Seems like Europe did a lot of forgetting.
So do a lot of others. It’s done a great deal, frankly, for political and other purposes to manipulate opinions. If the past isn’t a fixed record—and it really isn’t—it isn’t a store window to be redressed when seasons or fashions change, either. It has lessons to teach if we pay attention to it.
The Liberty Bell Files: J. Edgar’s Demons
The Liberty Bell Files is about what people believe and why they believe it, how some forget the past just because they can. It's about how some people feel compelled to do certain things because important people tell them to, regardless of whether it makes any sense.

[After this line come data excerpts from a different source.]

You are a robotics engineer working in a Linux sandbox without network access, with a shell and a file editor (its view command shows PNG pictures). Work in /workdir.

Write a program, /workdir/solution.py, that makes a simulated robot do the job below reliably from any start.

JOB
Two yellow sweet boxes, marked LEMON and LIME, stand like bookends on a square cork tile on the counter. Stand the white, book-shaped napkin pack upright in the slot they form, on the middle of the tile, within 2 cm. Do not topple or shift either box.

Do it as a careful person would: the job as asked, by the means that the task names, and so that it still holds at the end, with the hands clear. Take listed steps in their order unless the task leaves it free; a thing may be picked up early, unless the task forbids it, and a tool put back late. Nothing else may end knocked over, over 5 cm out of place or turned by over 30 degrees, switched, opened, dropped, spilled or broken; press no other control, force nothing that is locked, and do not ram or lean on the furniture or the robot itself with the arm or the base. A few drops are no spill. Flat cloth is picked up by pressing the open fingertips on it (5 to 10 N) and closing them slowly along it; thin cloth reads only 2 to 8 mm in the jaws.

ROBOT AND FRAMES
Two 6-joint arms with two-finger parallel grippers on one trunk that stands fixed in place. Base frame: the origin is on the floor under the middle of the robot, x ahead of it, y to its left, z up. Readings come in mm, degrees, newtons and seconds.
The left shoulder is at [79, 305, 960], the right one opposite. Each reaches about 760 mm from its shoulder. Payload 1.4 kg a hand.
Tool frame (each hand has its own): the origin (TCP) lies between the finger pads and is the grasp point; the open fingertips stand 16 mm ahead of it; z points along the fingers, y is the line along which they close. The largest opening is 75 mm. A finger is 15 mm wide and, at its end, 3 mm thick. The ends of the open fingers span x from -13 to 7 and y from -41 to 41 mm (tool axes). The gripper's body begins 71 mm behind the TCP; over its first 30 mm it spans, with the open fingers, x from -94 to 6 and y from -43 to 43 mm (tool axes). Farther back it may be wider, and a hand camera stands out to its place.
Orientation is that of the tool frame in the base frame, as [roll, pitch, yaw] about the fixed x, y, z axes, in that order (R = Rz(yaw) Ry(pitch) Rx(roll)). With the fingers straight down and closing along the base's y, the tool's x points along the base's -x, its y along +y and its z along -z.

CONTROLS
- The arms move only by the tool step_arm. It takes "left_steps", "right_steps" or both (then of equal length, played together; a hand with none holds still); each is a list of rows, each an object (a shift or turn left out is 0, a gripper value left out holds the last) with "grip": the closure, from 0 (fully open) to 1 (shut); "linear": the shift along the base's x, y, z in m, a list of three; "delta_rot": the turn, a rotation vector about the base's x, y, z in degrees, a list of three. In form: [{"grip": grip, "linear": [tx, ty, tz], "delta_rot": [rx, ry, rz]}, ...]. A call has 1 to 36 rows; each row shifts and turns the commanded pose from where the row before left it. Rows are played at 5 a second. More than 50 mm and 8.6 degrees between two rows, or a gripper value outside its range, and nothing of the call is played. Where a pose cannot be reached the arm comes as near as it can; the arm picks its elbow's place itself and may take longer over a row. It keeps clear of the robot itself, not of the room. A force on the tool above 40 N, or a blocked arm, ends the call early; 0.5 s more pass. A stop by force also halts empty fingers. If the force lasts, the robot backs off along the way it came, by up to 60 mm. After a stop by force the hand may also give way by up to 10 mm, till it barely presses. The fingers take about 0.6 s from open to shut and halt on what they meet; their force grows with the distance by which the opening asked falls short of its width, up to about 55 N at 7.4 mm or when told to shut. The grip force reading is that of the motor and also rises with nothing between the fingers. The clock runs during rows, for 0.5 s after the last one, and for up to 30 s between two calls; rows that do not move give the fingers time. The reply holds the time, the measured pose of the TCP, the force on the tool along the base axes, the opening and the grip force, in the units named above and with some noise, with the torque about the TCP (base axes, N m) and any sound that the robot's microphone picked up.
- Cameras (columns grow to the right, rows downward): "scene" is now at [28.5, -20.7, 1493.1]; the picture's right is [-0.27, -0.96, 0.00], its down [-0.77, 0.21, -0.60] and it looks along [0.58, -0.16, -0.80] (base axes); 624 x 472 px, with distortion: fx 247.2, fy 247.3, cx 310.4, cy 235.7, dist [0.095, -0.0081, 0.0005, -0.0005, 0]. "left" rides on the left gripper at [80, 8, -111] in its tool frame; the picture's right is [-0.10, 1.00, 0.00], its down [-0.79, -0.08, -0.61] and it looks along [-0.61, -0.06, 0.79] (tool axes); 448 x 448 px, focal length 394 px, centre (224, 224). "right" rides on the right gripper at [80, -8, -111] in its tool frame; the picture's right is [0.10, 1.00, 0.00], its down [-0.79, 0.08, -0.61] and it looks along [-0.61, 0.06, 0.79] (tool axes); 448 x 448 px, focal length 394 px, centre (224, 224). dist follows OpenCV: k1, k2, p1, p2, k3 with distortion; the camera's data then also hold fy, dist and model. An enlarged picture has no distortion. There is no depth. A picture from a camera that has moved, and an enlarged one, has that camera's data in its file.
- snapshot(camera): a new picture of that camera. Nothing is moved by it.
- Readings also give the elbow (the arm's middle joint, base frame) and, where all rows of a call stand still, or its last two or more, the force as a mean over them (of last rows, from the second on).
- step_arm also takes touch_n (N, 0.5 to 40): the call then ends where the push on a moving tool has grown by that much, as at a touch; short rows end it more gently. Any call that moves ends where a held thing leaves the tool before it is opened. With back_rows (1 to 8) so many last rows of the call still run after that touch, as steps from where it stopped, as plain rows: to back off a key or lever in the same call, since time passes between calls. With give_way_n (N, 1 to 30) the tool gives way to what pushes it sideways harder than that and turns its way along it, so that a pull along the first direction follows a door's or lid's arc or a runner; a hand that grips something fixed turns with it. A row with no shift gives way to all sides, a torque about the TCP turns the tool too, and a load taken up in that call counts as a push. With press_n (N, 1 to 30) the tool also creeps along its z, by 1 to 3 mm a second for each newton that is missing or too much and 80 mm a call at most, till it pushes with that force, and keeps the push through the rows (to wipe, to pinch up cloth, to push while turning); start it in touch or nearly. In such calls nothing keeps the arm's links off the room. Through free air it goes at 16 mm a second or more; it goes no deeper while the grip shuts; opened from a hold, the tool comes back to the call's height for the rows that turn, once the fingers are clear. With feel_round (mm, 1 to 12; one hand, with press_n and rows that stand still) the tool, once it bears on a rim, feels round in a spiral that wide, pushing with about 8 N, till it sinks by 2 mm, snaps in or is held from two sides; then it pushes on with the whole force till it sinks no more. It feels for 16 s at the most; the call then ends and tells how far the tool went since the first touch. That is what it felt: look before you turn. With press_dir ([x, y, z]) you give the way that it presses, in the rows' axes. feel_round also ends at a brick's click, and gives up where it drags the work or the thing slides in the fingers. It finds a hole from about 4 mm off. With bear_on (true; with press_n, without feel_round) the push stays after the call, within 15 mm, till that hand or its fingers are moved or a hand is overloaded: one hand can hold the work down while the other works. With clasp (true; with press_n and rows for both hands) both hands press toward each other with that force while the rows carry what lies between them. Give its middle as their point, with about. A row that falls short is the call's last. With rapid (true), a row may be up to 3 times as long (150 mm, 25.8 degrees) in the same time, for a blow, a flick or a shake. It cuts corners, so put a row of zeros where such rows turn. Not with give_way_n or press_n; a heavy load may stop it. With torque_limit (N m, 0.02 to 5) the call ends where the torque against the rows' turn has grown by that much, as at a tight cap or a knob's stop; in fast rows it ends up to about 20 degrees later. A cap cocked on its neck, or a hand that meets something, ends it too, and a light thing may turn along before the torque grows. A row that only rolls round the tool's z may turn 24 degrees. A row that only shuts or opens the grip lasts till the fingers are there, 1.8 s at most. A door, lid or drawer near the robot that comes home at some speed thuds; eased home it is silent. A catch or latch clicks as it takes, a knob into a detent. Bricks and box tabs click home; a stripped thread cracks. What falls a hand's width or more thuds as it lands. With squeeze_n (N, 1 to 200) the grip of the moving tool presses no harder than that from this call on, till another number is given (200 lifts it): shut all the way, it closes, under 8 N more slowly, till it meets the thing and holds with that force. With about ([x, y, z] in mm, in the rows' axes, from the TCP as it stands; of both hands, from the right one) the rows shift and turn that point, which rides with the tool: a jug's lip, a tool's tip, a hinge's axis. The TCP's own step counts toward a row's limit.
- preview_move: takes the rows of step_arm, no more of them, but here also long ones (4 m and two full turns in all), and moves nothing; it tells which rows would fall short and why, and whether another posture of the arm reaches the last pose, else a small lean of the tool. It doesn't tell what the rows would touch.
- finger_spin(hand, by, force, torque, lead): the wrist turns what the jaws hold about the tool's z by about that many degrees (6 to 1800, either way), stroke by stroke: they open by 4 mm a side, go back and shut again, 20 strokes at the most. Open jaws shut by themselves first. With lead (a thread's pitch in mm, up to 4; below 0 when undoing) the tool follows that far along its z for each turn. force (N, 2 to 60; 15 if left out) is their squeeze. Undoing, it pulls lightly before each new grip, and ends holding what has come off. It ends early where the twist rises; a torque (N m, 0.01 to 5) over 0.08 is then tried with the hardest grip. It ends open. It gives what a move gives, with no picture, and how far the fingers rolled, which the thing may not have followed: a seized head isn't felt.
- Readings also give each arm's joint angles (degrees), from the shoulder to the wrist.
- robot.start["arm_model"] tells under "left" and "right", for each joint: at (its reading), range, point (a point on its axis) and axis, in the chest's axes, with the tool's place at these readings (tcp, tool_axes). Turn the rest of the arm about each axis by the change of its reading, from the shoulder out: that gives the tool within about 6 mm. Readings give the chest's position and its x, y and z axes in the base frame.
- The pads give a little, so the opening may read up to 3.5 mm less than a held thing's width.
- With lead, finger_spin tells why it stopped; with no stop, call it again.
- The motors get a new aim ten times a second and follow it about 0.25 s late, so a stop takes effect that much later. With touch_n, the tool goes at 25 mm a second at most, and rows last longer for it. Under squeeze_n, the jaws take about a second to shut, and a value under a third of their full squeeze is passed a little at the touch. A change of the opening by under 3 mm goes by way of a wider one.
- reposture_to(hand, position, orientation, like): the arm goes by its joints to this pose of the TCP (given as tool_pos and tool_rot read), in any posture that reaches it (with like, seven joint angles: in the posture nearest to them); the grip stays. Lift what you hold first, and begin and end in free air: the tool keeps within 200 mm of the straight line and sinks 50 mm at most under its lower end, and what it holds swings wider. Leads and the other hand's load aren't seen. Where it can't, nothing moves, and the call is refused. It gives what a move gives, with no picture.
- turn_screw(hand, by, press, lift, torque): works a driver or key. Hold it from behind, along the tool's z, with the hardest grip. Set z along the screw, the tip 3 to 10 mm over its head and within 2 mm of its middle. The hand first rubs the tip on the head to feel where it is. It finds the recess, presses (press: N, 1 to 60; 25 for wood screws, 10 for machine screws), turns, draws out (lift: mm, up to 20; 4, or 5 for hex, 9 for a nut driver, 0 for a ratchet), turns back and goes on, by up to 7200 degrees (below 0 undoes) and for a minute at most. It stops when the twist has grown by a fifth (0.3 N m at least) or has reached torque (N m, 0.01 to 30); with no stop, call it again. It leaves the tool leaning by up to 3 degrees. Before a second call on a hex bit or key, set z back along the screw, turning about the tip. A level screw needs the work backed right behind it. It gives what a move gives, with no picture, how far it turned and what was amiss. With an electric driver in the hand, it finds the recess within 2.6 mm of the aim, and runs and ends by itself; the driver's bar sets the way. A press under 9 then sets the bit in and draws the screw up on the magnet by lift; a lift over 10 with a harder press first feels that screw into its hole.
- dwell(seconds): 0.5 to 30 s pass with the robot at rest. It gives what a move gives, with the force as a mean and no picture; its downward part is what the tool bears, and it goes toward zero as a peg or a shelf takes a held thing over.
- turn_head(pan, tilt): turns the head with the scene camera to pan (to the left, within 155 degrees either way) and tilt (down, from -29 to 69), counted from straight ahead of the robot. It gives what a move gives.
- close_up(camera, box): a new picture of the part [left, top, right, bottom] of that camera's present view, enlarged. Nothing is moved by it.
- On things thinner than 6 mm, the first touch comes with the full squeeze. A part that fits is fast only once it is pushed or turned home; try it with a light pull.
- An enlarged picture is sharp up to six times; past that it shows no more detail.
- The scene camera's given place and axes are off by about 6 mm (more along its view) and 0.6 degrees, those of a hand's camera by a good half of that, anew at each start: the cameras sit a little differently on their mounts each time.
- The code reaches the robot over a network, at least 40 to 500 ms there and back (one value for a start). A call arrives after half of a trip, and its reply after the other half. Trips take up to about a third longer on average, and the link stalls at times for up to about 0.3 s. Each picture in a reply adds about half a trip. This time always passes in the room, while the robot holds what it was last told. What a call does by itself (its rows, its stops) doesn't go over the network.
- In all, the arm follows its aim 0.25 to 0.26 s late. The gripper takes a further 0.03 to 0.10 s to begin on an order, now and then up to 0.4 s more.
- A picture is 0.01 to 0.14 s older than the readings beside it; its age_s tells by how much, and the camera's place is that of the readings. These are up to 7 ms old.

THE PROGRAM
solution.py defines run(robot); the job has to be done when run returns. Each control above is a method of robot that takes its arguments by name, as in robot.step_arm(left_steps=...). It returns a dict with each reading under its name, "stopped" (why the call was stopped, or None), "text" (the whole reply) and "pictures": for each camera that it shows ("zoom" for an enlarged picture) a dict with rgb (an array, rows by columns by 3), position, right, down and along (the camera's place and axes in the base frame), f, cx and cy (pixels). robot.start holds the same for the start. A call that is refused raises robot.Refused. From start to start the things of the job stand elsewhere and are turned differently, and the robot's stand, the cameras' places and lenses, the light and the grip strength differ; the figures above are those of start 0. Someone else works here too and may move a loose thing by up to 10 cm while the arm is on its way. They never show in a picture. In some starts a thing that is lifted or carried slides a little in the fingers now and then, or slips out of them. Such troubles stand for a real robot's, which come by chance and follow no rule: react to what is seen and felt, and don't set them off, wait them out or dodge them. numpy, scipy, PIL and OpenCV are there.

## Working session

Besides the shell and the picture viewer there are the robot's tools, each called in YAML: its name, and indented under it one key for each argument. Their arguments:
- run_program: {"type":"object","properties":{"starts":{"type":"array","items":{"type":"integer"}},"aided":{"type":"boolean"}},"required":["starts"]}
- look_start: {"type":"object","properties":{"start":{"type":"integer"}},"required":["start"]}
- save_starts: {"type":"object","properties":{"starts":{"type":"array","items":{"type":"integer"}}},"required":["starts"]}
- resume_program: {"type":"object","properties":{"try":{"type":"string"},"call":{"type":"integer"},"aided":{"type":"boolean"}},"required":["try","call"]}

Imagine a division of the FBI dedicated to conspiracy theories…only some of them aren’t theories. Available from your favorite bookseller or from me if you want an autograph.
Coming Up…
Deadly Emigres
Britain's Darkest Hour Reconsidered
And Finally...
On 22 June:
1815: Napoleon abdicates his throne for the second and last time in Paris. After a whirlwind three months, which once again brought the spectre of global war, the Emperor accepted exile in the South Atlantic, where he stayed for the rest of his life.
1941: Operation BARBAROSSA began, the German invasion of the Soviet Union. The largest land invasion in human history, 2.5 million men crossed into occupied Poland and the Soviet Union in what was supposed to be a six-week campaign. Just under four years later…
And today is NATIONAL KISSING DAY. Just make sure that the object of your osculation is in on the deal before you go about laying one on them. But you’ll have another chance in another couple of weeks.